Showing posts with label architecture. Show all posts
Showing posts with label architecture. Show all posts

Thursday, July 6, 2023

Twisted


Shooting with a wide angle lens can lead to all kinds of problems. In modern digital cameras, the geometric distortions are usually corrected automatically, but when shooting on film, you get to see your lens's faults recorded for posterity, so to speak, along with the subject of your photograph. Of course, you can correct your scans a little bit if you are so inclined. In this case, too, the ravages of time have contributed to some of the sag.

Tasting notes: Leica R8, 35mm Summicron; Ektar 100, summer.

Monday, June 19, 2023

Geometry


During the early days of the pandemic, before folks started ignoring the lockdown, I found myself drawn to photograph schools and other public spots in my area. The vacant ball fields and campuses were interesting, of course, as subjects in their own right. And they certainly looked different in their stark emptiness. But I also enjoyed being by myself in these open spaces. I never felt compelled to make a body of work with 'pandemic' explicitly in the title the way many artists did. Certainly, the pandemic influenced everyone's approach to making photographs. I guess it just takes me longer to process these things, is all.

Tuesday, September 13, 2022

Triptych Tuesday


There was a funky old home not too far from where we lived that was designed by a well known architect. It had been neglected for years and was what the experts refer to as a 'tear down'. So one cold February morning, we drove out to the property and made photographs for a couple of hours. It was a lot of fun. The walls were notched and angular and gave very specific views of the trees on the multi-acre lot. I still remember the old place nearly 15 years on. Not long after these photos were made, the land was subdivided and is now occupied by several large, expensive, yet somehow very uninspiring homes. I am confident that the vistas are still pretty amazing, though. 

Wednesday, June 29, 2022

Art or Archeology?


I've heard it said that architecture, or let's say the built environment, is one of the main visual manifestations of cultural forces. Seems like a pretty solid argument to me. And I suppose photography is one of the best tools in our quiver to interrogate the built environment in order to explore these cultural forces. The close relationship between culture and the built environment is undoubtedly why so many photographers are drawn to making images of architectural subjects. These cultural forces draw us in like moths to a flame. A critical question, in my view, is whether we approach the work as archeologists or artists.

Monday, February 28, 2022

View From a Damaged House


A number of years ago, some friends of ours lived in a pretty fabulous home designed by a well known local architect and situated on a wooded multi-acre lot just outside of town. The home had not been well cared for or maintained over the years, but the beauty of the place won out over all the leaks and creaks. Once these folks relocated, though, the property was bought up by a local developer. The old place was what they call a tear down, and we knew we had to act quickly, so one cold morning, my wife and I spent a couple of hours photographing there.

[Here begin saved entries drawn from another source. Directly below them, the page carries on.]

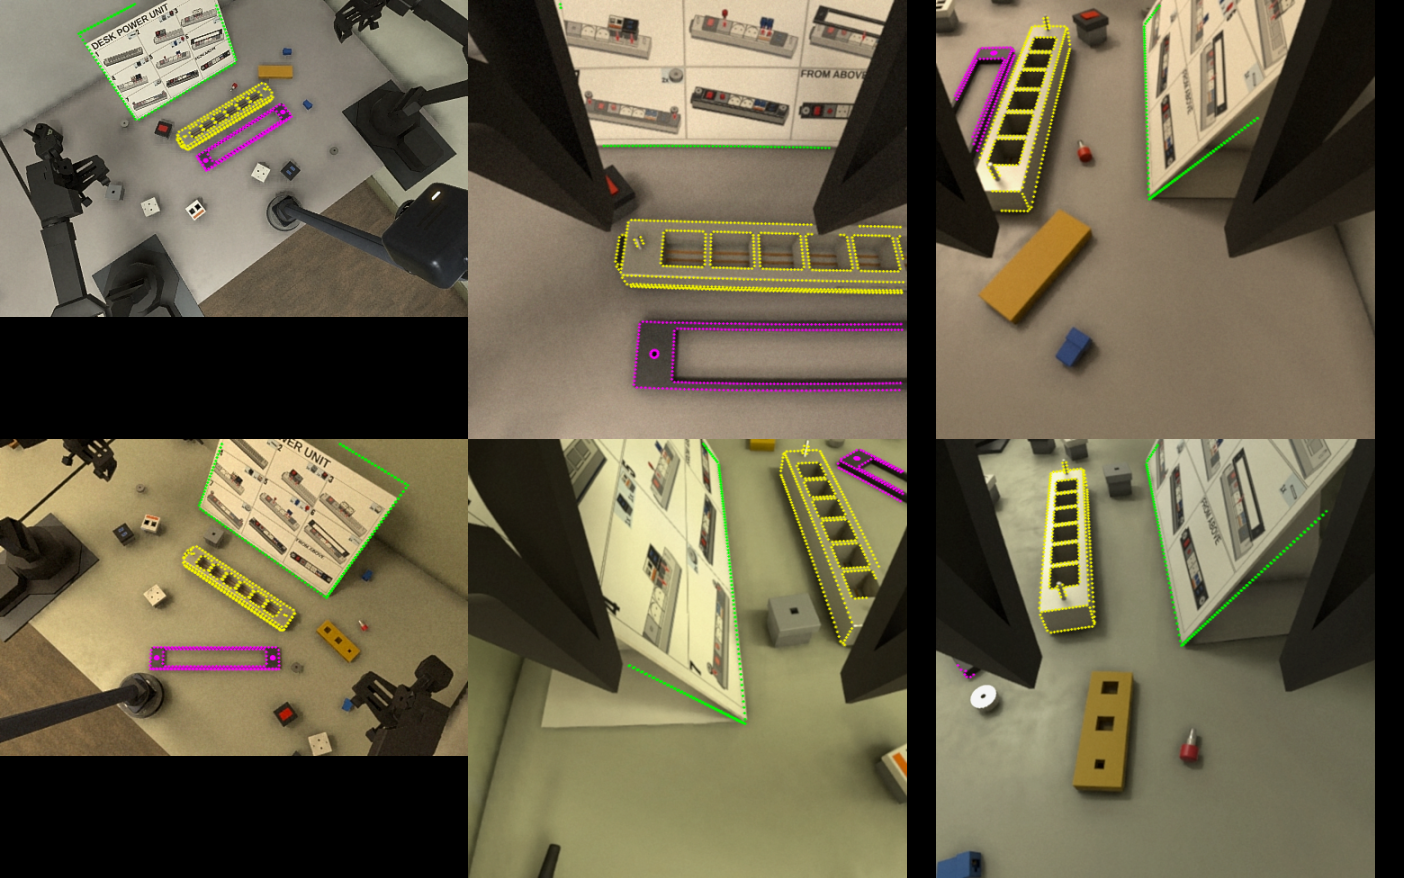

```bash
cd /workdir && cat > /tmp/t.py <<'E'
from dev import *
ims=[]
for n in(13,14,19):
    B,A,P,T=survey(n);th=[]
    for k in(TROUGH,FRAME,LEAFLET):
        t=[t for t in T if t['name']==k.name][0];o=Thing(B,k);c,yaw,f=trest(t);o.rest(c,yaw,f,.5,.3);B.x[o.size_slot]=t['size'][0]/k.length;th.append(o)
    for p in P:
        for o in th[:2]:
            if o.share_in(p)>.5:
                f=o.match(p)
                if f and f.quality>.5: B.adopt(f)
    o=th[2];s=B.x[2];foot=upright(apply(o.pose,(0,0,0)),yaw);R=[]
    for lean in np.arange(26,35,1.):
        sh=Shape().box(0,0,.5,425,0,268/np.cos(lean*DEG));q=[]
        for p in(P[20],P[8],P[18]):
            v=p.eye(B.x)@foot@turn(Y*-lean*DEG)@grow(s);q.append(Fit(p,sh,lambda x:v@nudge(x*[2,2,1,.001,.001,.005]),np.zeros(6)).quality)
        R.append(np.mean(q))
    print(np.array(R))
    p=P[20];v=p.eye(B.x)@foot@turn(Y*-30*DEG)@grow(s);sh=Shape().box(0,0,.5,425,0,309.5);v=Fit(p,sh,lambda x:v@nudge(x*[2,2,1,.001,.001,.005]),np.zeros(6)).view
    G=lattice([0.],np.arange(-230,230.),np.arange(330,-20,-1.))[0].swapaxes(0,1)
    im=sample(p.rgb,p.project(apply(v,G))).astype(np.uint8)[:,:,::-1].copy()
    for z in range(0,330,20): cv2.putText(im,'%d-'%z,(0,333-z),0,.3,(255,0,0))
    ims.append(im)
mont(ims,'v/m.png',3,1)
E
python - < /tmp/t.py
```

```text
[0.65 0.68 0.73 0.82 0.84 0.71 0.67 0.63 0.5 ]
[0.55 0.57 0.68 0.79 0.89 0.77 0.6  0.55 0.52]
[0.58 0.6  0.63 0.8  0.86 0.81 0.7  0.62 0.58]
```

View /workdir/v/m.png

Tasting notes: Nikon D200 digital camera.  

Monday, February 21, 2022

The Planes, the Planes


One of the upsides of minimal urban planning is that willy nilly construction is often more photographically interesting than its highly choreographed alternatives. At any rate, I was parking the car when I noticed these planes interacting in an interesting way. The only missing ingredient is some directional light. 

Tasting notes: Canon digital camera.  

Monday, December 7, 2020

Layers of meaning

A variety of advanced imaging techniques have been developed by scholars to assist in the study of historical palimpsests. It has been possible to decipher important documents, to discover that certain manuscripts had been written over with liturgical texts rather than being burned, and the like.

In a similar vein, sometimes it is just simpler to repurpose an old or ugly building rather than tearing it down. As a result, architectural palimpsests abound in the modern urban landscape. Might photography be a useful tool for artists to begin to understand these elements of their built environment?

If well seen, images of architectural palimpsests can make interesting abstract compositions in their own right. If done really well, perhaps the viewer is also invited to create an accompanying narrative that leads to some new understanding on their part?


Tuesday, October 27, 2020

Hitting the wall...

What is it about certain photographers and walls? The more banal and suburban, or decrepit and entropic the surfaces, the better, it would seem. In the interest of full disclosure, let me state up front that in the past I have spent significant time as a card carrying member of this group, as unflattering as it may be to publicly admit such a thing. I once heard a museum director dismiss this kind of photography as being trivial — a topic only an amateur with no access to interesting subject matter would undertake. Fair enough, I suppose. 



On the other hand, the idea that there is something of formal interest in some of the resulting compositions is defendable, right? Don’t such photographs provide information about the objects in front of the lens, or insights into the mind of the photographer?